Der Künstler überzeugte die Jurymitglieder Dr. Elisabeth Lörcher (Sammlerin), Susanne Touw (Sammlung Goetz), Prof. Dieter Rehm (AdbK, München), Sabine Reithmaier (Süddeutsche Zeitung) und Annette Vogel (Kunstsammlung ADAC) und setzte sich seinem Ausstellungskonzept für die Halle der PLATFORM gegen die Künstler_innen Babylonia Constantinides, Hennicker/Schmidt, Sophie Schmidt und Pio Ziltz durch.

Andreas Pfeiffer überzeugte die Jury mit seinen ortsspezifischen Arbeiten, die durch den Einsatz von kruden Baumaterialien den Ausstellungsraum zu dekonstruieren suchen.
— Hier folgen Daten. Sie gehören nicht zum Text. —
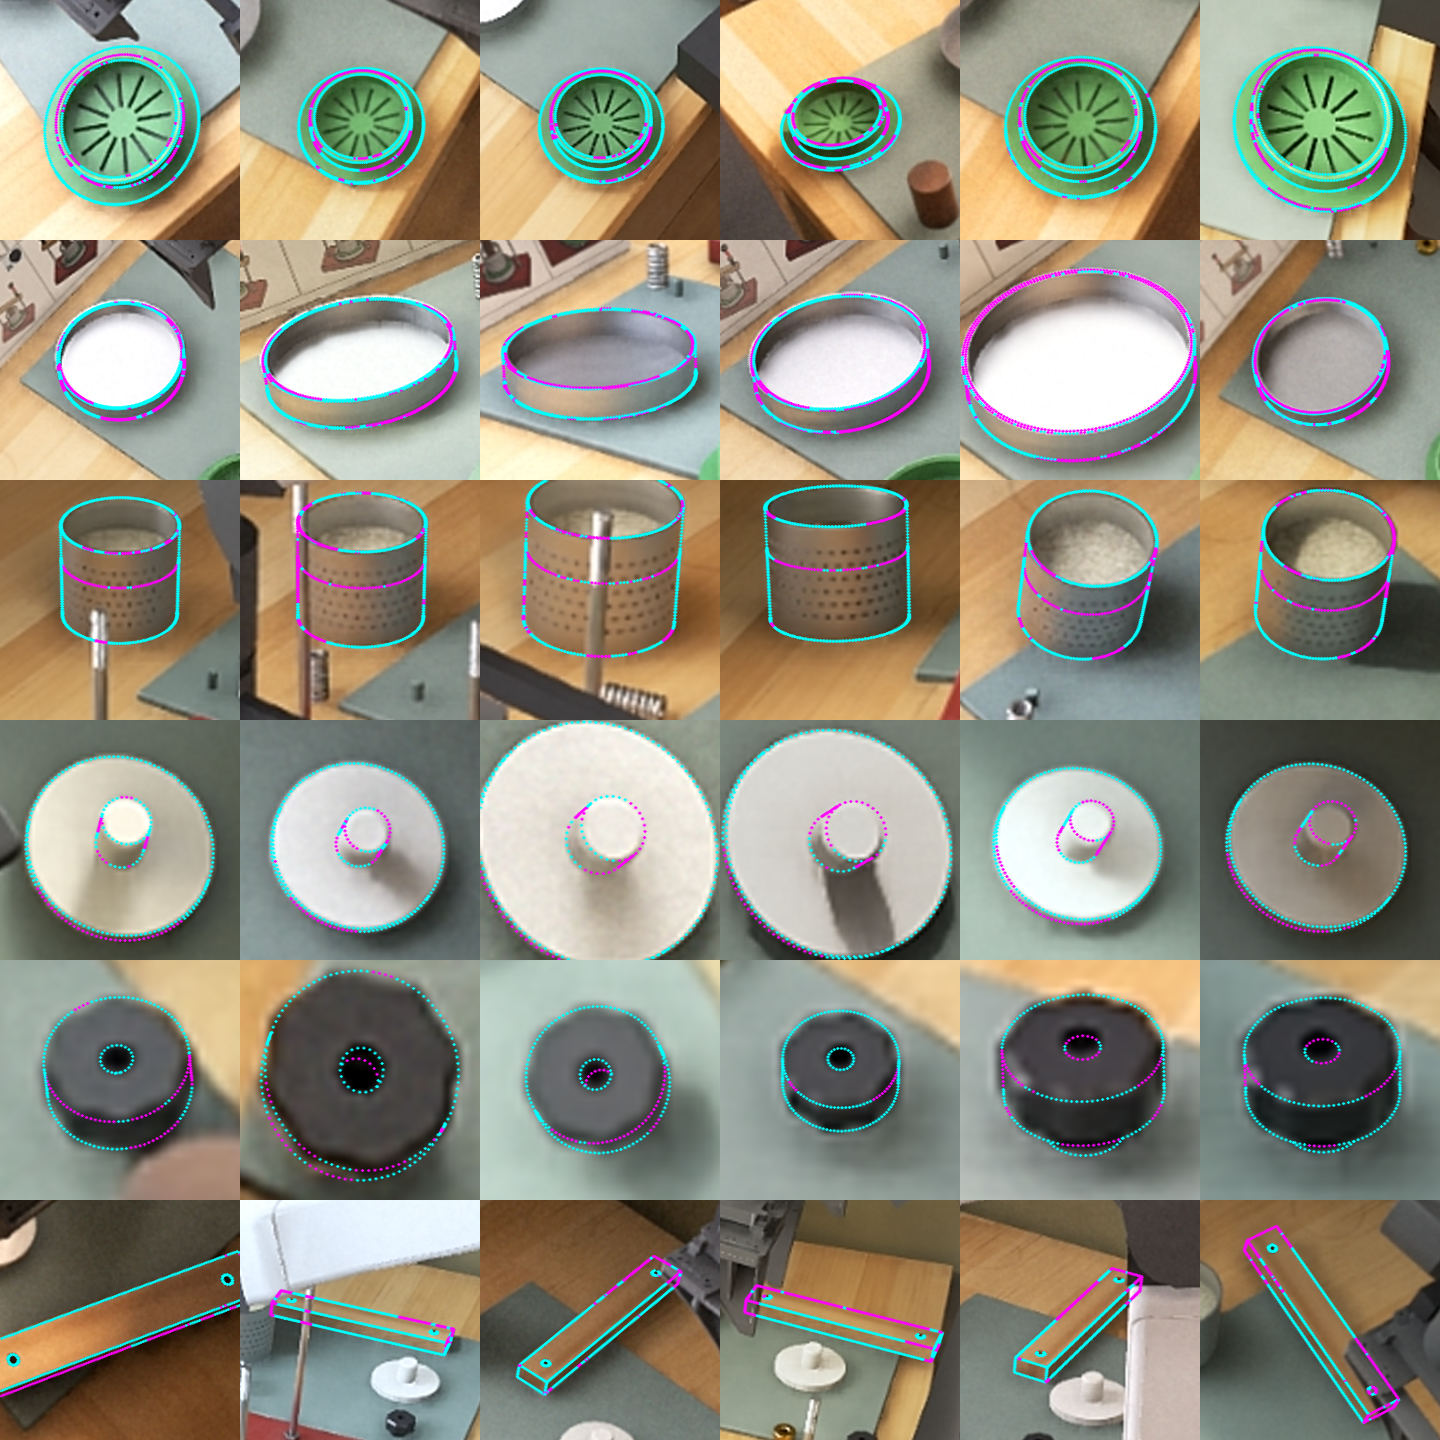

In der Art von Versuchsanordnungen lotet Peiffer eindrucksvoll die Grenzen von Material, Raum und Technik aus und lässt dabei sowohl einen ungewissen Ausgang als auch einen Kontrollverlust zu (Jurybegründung).

Der Kunstpreis ist mit 6500 Euro dotiert und umfasst die Realisierung des Ausstellungskonzepts in der Halle der PLATFORM und einen begleitenden Katalog. Die Ausstellung wird im Herbst eröffnet.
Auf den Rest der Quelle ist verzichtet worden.